Asymmetric Cauchy-Riemann Beams

TL;DR

This paper explores the propagation dynamics of asymmetric Cauchy-Riemann beams, combining theoretical analysis and experiments to understand how Gaussian modulation and entire functions affect beam evolution in free space.

Contribution

It introduces a novel approach using quantum optics operators to analyze asymmetric Gaussian-modulated beams with Bessel and Airy functions, providing a new method for computing their propagation.

Findings

Parameter variations significantly affect beam propagation.

Asymmetry influences the beam's evolution in free space.

The study offers a comprehensive computational method for these beams.

Abstract

We investigate, theoretically and experimentally, the evolution of a paraxial beam propagating in free space when its initial transverse structure is characterized by an asymmetric Gaussian modulation combined with an entire function.
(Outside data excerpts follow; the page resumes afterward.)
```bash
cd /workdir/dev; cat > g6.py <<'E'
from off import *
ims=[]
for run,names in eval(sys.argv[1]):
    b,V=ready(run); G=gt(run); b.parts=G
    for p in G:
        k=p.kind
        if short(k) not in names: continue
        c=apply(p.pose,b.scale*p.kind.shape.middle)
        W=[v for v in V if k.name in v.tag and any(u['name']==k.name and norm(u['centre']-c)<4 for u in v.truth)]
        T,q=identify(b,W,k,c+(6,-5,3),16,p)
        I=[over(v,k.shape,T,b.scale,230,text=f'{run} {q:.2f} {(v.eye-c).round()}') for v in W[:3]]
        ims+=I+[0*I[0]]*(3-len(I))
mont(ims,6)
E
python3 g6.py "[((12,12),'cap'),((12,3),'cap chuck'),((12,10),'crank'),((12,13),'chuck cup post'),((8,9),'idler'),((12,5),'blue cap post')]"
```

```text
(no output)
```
Utilizing a quantum optics operator approach, our study specifically examines the effects of parameter variations within the Gaussian modulation on two entire functions: the Bessel function and the Airy function. Through this investigation, we aim to elucidate how these parameter variations influence the beam's propagation dynamics and the role played by the asymmetry of the Gaussian modulation in the propagation of such paraxial beams. Additionally, we provide a comprehensive method for computing the propagated field under these conditions.